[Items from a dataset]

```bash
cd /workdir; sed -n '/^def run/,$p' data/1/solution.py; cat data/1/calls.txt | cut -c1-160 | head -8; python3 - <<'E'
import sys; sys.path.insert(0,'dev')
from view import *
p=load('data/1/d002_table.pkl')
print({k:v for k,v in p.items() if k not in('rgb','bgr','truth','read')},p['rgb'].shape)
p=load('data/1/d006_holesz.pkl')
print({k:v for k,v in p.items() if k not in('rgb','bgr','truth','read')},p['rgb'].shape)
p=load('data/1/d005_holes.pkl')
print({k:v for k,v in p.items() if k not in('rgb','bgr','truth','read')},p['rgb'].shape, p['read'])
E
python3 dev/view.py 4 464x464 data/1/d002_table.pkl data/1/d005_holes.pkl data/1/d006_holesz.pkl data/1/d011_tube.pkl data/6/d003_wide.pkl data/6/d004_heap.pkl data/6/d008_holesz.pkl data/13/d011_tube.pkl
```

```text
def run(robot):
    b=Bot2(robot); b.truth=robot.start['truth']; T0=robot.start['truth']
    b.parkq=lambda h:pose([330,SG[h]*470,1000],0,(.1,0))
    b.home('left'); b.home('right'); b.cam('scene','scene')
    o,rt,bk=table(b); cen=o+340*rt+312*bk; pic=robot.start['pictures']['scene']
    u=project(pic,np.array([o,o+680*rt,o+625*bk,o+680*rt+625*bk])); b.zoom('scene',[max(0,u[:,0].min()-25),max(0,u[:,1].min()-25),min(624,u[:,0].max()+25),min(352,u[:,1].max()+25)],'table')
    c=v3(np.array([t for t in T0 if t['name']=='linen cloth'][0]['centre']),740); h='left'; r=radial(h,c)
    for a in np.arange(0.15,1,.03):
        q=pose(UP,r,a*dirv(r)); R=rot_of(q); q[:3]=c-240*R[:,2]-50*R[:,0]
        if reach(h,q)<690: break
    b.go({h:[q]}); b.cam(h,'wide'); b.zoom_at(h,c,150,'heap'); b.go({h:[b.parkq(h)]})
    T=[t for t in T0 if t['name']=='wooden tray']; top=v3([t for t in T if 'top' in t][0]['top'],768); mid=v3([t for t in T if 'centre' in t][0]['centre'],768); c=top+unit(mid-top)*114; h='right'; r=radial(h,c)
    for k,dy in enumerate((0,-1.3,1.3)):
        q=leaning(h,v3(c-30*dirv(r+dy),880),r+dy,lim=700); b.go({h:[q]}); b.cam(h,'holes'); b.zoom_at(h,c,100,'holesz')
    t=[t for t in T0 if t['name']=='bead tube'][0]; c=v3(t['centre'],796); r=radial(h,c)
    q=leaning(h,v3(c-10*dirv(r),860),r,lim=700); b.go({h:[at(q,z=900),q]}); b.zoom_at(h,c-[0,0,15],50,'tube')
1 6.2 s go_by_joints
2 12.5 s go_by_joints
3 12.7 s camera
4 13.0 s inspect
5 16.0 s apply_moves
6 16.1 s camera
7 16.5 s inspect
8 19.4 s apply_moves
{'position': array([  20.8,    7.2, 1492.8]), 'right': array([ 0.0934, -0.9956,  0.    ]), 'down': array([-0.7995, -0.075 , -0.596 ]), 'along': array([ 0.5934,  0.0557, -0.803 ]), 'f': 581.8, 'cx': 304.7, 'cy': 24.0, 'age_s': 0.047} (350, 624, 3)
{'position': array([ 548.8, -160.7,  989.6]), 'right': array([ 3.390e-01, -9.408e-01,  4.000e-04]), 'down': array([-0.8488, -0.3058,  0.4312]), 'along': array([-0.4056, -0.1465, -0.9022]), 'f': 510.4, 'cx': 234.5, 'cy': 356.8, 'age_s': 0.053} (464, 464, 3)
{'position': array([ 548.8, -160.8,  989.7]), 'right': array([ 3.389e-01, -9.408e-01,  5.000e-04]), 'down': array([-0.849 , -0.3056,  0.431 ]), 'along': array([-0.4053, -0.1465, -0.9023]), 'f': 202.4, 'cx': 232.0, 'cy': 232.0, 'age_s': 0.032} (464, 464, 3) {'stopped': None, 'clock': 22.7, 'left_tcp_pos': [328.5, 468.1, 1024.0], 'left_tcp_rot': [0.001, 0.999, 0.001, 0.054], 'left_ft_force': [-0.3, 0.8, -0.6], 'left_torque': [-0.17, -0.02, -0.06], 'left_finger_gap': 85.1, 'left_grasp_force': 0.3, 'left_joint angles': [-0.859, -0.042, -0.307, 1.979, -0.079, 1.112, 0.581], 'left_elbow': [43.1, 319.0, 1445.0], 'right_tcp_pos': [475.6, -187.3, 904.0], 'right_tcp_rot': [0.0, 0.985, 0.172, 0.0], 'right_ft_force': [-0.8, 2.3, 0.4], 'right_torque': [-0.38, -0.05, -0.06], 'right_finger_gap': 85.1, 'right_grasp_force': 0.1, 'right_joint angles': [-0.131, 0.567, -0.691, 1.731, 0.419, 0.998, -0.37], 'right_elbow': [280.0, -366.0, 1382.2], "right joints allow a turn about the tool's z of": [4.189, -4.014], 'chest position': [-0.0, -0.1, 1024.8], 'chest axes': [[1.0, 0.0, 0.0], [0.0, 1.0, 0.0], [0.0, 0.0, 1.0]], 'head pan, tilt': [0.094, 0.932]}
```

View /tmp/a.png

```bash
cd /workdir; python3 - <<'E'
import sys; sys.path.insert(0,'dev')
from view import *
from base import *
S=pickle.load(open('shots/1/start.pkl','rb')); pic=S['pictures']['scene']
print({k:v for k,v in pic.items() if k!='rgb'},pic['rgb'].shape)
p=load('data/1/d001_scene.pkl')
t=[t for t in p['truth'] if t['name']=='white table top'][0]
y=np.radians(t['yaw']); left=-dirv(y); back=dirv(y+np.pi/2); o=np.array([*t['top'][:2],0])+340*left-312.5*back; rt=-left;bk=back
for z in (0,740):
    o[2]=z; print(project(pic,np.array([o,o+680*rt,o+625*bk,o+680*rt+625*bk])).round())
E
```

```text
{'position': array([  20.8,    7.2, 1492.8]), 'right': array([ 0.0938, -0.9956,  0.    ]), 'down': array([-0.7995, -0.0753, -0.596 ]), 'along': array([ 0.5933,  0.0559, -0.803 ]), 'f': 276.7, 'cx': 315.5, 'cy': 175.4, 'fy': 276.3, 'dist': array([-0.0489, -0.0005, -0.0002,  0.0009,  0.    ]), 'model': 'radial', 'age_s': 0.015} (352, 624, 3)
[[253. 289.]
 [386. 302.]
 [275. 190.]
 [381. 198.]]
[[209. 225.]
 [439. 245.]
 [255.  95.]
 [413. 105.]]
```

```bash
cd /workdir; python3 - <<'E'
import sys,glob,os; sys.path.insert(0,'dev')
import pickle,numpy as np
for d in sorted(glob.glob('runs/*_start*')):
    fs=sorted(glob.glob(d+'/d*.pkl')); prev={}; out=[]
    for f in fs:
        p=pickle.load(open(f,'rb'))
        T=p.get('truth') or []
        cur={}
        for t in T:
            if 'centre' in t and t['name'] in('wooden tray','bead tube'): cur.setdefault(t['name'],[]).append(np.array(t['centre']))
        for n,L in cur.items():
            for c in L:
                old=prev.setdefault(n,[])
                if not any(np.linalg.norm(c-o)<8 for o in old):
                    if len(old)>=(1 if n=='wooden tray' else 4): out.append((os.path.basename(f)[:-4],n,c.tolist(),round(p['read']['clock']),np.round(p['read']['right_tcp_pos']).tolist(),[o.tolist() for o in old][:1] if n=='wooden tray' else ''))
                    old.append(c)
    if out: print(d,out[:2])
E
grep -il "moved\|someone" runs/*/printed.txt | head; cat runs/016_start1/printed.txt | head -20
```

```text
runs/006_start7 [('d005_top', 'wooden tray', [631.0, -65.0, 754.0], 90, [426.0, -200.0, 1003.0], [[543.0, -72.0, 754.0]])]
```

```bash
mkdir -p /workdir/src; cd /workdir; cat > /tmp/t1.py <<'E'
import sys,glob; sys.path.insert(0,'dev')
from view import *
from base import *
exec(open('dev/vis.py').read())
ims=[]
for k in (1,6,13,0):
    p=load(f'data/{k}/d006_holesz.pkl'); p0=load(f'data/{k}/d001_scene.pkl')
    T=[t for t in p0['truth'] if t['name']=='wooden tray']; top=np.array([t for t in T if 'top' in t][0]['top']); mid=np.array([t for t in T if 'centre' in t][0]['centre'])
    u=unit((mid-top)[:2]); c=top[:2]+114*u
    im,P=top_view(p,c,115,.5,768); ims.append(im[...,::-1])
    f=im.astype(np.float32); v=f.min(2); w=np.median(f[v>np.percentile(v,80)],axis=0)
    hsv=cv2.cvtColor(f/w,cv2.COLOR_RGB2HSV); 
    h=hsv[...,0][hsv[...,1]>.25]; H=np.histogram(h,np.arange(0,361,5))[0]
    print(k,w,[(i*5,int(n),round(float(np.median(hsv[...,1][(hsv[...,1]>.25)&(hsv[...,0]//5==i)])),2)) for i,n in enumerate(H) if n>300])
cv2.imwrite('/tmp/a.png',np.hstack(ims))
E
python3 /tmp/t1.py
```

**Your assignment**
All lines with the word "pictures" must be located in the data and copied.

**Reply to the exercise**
    o,rt,bk=table(b); cen=o+340*rt+312*bk; pic=robot.start['pictures']['scene']
S=pickle.load(open('shots/1/start.pkl','rb')); pic=S['pictures']['scene']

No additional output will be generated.